Pemerintah berencana memulai program pemberian bantuan sosial (bansos) digital. Untuk sementara, program ini akan diuji coba di Kabupaten Banyuwangi, Jawa Timur. Program ini diklaim mampu menghemat anggaran negara hingga Rp 14 triliun per tahun sekaligus meningkatkan transparansi dan ketepatan sasaran penyaluran bansos.
Menanggapi rencana adanya bansos digital ini, Ekonom UGM Wisnu Setiadi Nugroho, S.E., M.Sc., Ph.D., menilai digitalisasi bansos merupakan langkah maju dalam memperkuat sistem perlindungan sosial Indonesia. Digitalisasi akan menekan biaya administrasi, memastikan bantuan tersalurkan dengan jumlah yang tepat, lebih cepat, dan lebih transparan.
Menurutnya, digitalisasi bansos bukanlah hal baru. Pemerintah sebelumnya telah meluncurkan berbagai inisiatif seperti Kartu Perlindungan Sosial (KPS/KKS) hingga Bantuan Pangan Non-Tunai (BPNT). Rencana 2025 ini diharapkan dapat menyempurnakan berbagai persoalan yang teridentifikasi di era pemerintahan sebelumnya. Ia juga menilai penunjukan Banyuwangi sebagai lokasi uji coba masuk akal, namun tidak dapat dianggap sebagai representasi nasional. “Banyuwangi relatif memiliki infrastruktur digital yang lebih baik dibandingkan daerah 3T seperti NTT, Papua, atau Kalimantan pedalaman. Maka keberhasilan di Banyuwangi belum otomatis mencerminkan kesiapan Indonesia secara keseluruhan,” tuturnya, Rabu (3/9).
Wisnu juga menyoroti sejumlah tantangan dalam pelaksanaan penyaluran bansos digital. Kesenjangan infrastruktur digital di wilayah 3T, keterbatasan literasi digital masyarakat miskin, akurasi data DTKS (Data Terpadu Kesejahteraan Sosial) dan Registrasi Sosial Ekonomi, serta risiko eksklusi akibat otentikasi berbasis biometrik dinilai perlu mendapat perhatian serius. “Tantangan ini harus diantisipasi agar digitalisasi bansos tidak justru menyulitkan masyarakat miskin yang seharusnya menerima bantuan,” imbuhnya.
Untuk menjawab tantangan tersebut, ia menekankan empat langkah penting.
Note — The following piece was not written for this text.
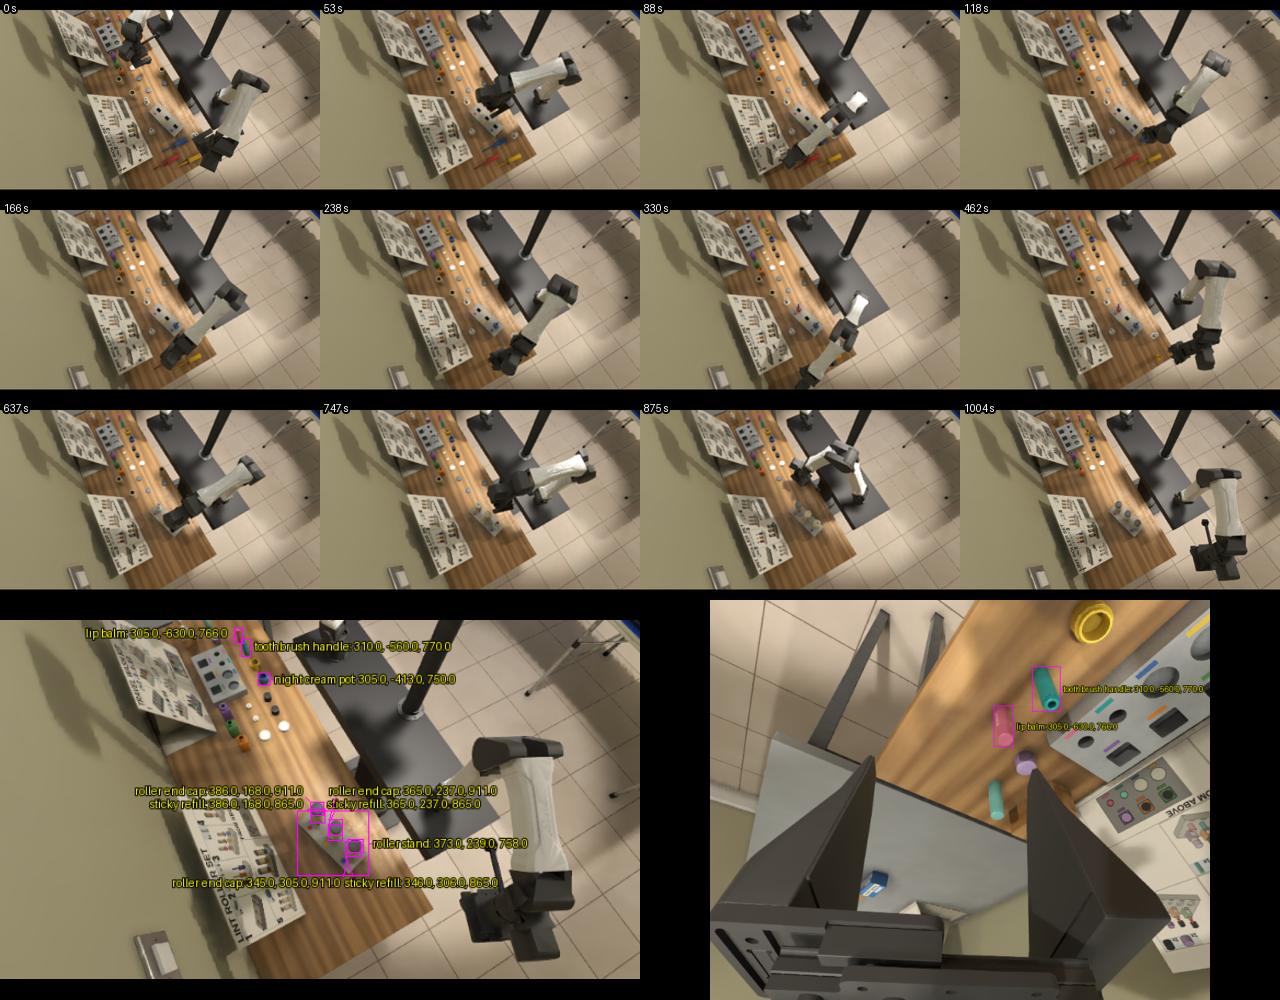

Pertama, melakukan percepatan pemerataan infrastruktur internet termasuk dukungan mode offline/low-bandwidth. Kedua, pendampingan masyarakat melalui agen lokal dan literasi digital. Ketiga, integrasi data bansos lintas kementerian agar lebih akurat. Keempat, transparansi publik melalui dashboard real-time dan kanal pengaduan yang mudah diakses. “Bansos digital hanya akan efektif bila ditopang data yang mutakhir, infrastruktur yang memadai, serta pendampingan langsung bagi masyarakat,” jelasnya.
Lebih jauh, ia berharap program bansos digital tidak hanya memperkuat efisiensi anggaran, tetapi juga meningkatkan inklusi keuangan masyarakat miskin. Sebab, jika program ini mampu berjalan dengan baik dan efektif makan digitalisasi akan mempercepat pencairan, memangkas kebocoran, dan meningkatkan kepuasan penerima. “Bahkan bisa menjadi pintu masuk bagi masyarakat miskin ke layanan keuangan formal. Dengan begitu, bansos digital bukan hanya instrumen jangka pendek, tetapi juga sarana menuju kesejahteraan jangka panjang,” pungkasnya.